Édition du 19 novembre 2024

Une tribune libre pour la gauche québécoise en marche

Question nationale

La souveraineté du Québec et le changement social

Depuis son congrès du 3 mai dernier, où les membres ont décidé de ne pas accepter d’ententes électorales, Québec solidaire a été accusé à maintes reprises de sectarisme, voire de privilégier l’axe gauche-droite plutôt que le ralliement de la famille souverainiste pour défaire les libéraux. La souveraineté d’abord, le programme ensuite.

Le long chemin des raccourcis

La question nationale est ainsi posée de façon mécanique et caricaturale, entre les tenants de la souveraineté comme objectif prioritaire immédiat, ou ceux qui défendraient la justice sociale en premier et la souveraineté ensuite. Comme s’il s’agissait d’une question de choix alors que c’est une réalité qui s’impose.

Cela permet surtout d’éviter de tirer un bilan des 35 dernières années d’alternance de gouvernement péquiste et libéral. À chaque fois l’argument de l’urgence de battre les libéraux a été utilisé. À chaque fois le mouvement ouvrier en particulier et l’ensemble de la population ont encaissé des défaites. La baisse de 20% du salaire des employées de l’État en 1982 par le gouvernement de René Lévesque, le déficit zéro de Lucien Bouchard en 1999 qui a mené à un des plus grands désengagements de l’État dans les services de santé et d’éducation. Le gouvernement libéral de Jean Charest a quant à lui introduit le principe de l’utilisateur-payeur dans son budget de 2010 avec l’introduction de la taxe santé, et de l’augmentation des frais de scolarité. Ce principe est maintenant reconduit et amélioré par le parti québécois. Non seulement il maintient cette taxe mais le ministre Hébert veut l’augmenter en y ajoutant une taxe autonomie qui ajoutera un fardeau de 1,4 milliards$ en 10 ans. Pauline Marois songe même à imposer cette taxe spéciale aux 50 ans et plus.

Quelques soient leurs noms, les stratégies d’appui au PQ ne peuvent que mener à l’impasse en ce qui concerne la souveraineté du Québec et continueront d’engendrer leur lot de défaites pour la population et le mouvement ouvrier. Seul un programme de changement social au profit de la majorité de la population pourra alimenter et unifier les luttes dans un projet commun de libération nationale.

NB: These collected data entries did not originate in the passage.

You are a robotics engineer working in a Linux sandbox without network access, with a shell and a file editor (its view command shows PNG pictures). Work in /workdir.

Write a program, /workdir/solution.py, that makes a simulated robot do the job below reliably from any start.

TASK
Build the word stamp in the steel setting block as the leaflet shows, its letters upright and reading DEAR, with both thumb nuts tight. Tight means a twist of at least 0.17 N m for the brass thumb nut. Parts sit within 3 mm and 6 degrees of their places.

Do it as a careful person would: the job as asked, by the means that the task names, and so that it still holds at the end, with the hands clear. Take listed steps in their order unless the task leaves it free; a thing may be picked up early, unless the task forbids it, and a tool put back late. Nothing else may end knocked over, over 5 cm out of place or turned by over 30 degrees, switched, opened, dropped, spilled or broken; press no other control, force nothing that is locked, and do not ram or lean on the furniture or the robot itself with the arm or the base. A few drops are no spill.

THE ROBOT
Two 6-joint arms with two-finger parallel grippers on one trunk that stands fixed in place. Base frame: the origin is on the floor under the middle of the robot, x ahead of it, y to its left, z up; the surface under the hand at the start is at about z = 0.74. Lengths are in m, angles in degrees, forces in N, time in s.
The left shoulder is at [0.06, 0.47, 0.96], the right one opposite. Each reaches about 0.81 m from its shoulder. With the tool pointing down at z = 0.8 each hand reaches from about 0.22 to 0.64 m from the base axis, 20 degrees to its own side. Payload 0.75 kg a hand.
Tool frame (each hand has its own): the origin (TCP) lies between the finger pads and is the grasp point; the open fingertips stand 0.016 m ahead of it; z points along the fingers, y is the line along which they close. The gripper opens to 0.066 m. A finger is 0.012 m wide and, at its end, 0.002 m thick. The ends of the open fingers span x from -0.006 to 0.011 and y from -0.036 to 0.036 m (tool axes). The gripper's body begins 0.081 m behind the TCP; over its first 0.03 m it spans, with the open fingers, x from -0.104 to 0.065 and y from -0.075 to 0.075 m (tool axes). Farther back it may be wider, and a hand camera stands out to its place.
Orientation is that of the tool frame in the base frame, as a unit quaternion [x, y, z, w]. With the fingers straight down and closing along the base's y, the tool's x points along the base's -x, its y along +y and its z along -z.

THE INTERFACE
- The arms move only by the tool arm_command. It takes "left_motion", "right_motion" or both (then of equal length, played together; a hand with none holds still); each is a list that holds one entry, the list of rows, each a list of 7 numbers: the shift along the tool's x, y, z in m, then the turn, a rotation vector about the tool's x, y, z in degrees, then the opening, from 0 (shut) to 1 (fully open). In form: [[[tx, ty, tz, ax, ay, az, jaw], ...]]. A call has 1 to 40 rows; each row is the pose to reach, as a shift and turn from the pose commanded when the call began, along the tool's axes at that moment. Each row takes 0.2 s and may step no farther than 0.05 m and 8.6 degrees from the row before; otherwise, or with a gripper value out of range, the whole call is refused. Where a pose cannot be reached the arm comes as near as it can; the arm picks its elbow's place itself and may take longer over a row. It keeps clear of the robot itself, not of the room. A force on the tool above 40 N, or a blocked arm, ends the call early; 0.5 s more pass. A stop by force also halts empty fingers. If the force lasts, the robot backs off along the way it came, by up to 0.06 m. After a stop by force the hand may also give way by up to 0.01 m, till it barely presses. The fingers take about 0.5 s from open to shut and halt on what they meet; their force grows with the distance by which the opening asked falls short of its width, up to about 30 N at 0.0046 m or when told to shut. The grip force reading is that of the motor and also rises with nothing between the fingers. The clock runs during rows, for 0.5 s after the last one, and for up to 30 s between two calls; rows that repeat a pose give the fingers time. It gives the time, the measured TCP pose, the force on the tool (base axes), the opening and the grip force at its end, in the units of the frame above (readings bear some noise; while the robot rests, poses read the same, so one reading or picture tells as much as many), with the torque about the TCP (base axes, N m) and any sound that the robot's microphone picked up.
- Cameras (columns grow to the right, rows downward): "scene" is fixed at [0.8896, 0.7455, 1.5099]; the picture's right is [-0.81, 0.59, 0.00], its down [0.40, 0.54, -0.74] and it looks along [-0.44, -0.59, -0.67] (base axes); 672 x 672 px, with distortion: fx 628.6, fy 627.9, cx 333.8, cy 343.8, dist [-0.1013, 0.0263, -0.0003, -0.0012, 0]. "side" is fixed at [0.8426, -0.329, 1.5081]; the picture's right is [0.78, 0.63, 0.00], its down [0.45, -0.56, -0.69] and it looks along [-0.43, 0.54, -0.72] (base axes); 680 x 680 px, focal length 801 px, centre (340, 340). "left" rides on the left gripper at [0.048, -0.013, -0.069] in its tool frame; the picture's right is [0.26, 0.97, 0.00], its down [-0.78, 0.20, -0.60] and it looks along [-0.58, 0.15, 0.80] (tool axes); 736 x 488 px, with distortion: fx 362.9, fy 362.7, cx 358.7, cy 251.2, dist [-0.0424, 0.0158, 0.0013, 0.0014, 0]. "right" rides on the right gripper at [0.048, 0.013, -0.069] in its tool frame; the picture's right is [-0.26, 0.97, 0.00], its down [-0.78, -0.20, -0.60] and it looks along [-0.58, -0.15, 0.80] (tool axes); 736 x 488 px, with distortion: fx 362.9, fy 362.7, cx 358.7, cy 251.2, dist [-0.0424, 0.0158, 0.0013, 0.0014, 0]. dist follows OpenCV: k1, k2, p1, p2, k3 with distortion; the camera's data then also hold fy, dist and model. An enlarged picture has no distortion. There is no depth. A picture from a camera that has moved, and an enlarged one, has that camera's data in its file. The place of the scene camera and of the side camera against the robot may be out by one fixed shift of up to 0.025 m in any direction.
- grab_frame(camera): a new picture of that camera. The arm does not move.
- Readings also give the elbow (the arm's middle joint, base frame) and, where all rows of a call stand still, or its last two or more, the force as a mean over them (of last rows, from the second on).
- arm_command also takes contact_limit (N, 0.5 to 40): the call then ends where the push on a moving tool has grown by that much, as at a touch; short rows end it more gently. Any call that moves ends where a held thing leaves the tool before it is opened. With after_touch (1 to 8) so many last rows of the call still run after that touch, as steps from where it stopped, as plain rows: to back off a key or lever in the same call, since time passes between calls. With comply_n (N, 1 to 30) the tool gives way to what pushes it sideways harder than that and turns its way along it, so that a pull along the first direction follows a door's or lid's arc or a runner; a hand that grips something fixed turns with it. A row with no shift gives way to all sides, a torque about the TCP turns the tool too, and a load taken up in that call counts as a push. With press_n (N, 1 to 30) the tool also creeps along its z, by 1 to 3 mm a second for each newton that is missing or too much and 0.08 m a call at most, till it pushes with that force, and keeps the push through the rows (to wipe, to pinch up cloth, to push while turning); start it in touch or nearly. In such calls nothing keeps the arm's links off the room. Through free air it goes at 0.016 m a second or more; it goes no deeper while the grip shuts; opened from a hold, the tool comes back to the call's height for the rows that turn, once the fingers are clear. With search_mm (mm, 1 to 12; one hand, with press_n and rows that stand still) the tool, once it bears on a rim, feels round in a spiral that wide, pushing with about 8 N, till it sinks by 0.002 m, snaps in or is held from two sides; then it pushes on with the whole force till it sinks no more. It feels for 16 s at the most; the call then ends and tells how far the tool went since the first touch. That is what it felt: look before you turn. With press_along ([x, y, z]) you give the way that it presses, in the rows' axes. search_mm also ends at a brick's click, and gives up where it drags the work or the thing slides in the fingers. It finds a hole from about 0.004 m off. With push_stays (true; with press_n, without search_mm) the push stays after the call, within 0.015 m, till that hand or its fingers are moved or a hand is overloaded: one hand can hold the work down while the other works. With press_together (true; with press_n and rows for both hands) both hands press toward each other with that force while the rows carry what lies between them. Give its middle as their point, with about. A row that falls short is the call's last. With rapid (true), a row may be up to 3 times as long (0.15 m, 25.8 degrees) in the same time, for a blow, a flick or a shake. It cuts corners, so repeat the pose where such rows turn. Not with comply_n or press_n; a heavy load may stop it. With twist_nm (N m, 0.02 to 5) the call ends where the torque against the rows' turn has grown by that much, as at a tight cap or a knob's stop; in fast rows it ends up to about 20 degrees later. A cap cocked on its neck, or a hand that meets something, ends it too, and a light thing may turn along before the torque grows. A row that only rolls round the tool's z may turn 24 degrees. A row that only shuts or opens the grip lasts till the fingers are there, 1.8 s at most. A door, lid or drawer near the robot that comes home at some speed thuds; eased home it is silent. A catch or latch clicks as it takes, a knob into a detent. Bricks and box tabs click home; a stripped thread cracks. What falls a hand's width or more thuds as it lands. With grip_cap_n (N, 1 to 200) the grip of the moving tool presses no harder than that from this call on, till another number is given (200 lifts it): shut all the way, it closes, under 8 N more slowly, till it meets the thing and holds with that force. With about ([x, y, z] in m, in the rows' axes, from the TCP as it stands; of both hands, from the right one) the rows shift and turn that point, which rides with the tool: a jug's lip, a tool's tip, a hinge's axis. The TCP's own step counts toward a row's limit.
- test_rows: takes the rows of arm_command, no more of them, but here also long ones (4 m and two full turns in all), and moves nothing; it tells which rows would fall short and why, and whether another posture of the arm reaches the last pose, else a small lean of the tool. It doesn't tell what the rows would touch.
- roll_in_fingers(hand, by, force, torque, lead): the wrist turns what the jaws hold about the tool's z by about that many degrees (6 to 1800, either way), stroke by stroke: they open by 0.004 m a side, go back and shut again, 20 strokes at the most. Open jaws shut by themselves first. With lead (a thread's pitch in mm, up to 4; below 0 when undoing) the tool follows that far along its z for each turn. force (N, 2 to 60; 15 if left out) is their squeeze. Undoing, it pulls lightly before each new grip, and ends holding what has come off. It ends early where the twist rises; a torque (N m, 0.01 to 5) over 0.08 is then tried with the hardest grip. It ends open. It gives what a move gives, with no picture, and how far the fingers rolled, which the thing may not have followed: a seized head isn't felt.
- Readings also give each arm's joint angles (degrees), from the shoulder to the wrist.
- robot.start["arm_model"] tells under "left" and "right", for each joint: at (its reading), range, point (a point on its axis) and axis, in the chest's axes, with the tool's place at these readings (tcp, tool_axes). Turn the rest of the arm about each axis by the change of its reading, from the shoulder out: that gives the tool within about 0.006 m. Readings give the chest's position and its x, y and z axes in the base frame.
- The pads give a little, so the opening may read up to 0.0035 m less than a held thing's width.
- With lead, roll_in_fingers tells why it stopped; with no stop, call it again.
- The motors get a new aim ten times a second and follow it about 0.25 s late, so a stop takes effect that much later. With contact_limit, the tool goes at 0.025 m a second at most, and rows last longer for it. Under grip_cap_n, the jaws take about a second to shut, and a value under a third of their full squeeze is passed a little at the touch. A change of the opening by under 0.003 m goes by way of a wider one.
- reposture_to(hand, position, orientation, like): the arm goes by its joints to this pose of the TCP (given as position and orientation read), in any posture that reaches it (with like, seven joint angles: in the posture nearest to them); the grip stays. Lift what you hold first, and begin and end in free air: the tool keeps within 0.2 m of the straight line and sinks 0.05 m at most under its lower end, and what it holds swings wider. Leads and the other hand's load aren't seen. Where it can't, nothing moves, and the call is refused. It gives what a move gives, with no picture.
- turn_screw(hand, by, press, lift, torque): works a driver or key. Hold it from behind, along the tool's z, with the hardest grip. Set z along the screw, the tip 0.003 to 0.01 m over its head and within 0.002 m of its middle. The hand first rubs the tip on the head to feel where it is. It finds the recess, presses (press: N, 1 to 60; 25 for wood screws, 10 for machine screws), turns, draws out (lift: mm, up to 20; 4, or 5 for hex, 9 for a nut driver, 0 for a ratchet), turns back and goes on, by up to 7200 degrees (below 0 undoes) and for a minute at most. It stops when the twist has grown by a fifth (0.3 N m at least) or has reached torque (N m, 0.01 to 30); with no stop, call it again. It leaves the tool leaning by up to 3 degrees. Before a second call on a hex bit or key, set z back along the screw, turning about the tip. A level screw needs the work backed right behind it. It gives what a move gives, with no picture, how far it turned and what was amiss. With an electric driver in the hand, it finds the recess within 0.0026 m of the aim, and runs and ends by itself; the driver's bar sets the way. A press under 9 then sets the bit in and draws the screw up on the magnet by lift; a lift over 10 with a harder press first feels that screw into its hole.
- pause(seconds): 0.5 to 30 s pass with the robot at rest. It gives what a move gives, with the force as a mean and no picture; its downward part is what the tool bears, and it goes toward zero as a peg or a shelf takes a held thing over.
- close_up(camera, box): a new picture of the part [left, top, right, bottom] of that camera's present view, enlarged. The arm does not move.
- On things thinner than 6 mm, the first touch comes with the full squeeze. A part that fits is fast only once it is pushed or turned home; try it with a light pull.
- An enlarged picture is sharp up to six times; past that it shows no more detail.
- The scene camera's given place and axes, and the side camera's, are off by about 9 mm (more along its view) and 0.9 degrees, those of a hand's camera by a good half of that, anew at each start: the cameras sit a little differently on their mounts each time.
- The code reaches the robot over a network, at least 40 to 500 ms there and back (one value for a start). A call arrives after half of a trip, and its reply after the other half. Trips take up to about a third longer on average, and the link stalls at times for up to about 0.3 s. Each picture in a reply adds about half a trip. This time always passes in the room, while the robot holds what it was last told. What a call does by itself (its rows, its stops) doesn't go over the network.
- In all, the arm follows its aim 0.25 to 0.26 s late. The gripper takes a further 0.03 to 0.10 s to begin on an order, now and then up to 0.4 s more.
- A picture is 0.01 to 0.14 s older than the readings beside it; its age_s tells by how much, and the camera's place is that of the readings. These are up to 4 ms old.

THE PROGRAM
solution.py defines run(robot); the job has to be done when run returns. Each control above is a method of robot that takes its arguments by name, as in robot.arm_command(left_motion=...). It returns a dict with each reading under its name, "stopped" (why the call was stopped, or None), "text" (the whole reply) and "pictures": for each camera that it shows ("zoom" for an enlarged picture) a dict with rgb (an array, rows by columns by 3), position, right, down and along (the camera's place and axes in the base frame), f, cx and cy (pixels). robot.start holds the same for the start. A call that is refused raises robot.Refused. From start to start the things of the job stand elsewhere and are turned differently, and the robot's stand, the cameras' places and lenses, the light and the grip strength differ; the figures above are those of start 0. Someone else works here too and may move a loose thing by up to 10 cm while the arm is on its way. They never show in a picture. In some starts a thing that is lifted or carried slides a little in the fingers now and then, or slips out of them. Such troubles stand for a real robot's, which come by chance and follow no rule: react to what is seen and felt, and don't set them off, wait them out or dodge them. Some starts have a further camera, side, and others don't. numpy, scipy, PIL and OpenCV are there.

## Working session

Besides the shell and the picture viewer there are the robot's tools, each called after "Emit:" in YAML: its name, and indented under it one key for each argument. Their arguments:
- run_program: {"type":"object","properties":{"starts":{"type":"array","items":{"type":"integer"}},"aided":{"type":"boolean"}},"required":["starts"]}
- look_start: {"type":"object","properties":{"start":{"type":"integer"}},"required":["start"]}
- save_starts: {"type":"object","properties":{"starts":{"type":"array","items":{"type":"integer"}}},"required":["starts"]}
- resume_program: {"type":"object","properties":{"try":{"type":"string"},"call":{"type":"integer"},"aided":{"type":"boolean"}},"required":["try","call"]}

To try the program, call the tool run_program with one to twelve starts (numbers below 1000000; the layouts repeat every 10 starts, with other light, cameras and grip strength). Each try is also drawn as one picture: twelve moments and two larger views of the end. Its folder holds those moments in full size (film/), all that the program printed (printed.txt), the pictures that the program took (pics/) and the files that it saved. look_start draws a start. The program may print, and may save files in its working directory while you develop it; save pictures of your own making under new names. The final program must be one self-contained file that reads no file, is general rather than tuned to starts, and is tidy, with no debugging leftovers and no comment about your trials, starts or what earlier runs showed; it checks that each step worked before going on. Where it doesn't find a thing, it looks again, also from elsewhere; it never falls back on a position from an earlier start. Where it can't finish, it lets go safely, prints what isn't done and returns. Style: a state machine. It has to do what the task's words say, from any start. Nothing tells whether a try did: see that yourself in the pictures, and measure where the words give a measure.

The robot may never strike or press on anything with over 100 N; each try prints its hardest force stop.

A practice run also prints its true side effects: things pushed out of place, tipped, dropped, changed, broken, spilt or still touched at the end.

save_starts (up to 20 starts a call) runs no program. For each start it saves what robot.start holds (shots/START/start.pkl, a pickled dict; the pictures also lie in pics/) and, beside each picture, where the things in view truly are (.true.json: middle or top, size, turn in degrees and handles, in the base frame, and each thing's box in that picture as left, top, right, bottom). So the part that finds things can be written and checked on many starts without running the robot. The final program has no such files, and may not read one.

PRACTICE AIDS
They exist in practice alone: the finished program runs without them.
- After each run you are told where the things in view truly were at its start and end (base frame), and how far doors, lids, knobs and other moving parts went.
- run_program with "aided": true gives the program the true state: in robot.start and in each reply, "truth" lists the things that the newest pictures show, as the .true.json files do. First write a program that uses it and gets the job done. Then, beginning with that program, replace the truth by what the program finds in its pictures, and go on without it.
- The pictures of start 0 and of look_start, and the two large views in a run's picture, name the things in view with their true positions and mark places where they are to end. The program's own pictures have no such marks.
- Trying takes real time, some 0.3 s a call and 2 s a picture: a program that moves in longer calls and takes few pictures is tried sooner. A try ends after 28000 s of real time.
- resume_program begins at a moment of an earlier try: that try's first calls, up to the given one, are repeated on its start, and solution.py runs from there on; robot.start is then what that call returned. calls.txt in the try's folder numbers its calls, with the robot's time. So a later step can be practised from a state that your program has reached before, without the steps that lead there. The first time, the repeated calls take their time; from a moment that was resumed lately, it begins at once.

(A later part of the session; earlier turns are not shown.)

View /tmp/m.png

Une lutte inspirante pour les autres populations

Les choix économiques des partis néolibéraux nous enfoncent dans la récession, au Québec et ailleurs dans le monde. Dans ce contexte, la compétition des compagnies multinationales se fait de plus en plus féroce pour imposer un agenda de privatisation, de bas salaires ou de délocalisation pendant que les gouvernements nous imposent des politiques d’austérité qui comme on peut le constater en Europe et particulièrement en Grèce, ne font qu’empirer la situation.

Le mouvement populaire qui rendra possible l’accession à la souveraineté sera porteur d’un véritable changement à la fois pour l’égalité et la justice sociale. Il ne pourra en être autrement, une population n’effectue pas une rupture aussi importante sans saisir qu’elle l’exerce pour sa propre émancipation sociale. En ce sens elle sera porteuse d’une profonde transformation sociale au Québec et changera fondamentalement le rapport de domination de l’État canadien. Cela ne sera pas sans impact sur la classe ouvrière canadienne .La dynamique de lutte d’émancipation sociale au Québec, au même titre que le printemps des carrés rouges, mais à une échelle mille fois plus puissante, pourra favoriser l’élargissement des luttes pour la justice sociale et la prise en main par la population du reste du Canada de sa propre émancipation. La défense du droit à l’autodétermination du Québec par les mouvements sociaux et les progressistes du reste du Canada en sera donc renforcie et dynamisée.

Au lieu d’être un repli sur soi comme le courant péquiste le prétend, la lutte de libération nationale devra pour réussir, être un courant d’air frais mobilisateur, inspirant pour les autres nations et unificateur pour les différentes communautés du Québec.

André Frappier

Militant impliqué dans la solidarité avec le peuple Chilien contre le coup d’état de 1973, son parcours syndical au STTP et à la FTQ durant 35 ans a été marqué par la nécessaire solidarité internationale. Il est impliqué dans la gauche québécoise et canadienne et milite au sein de Québec solidaire depuis sa création. Co-auteur du Printemps des carrés rouges pubié en 2013, il fait partie du comité de rédaction de Presse-toi à gauche et signe une chronique dans la revue Canadian Dimension.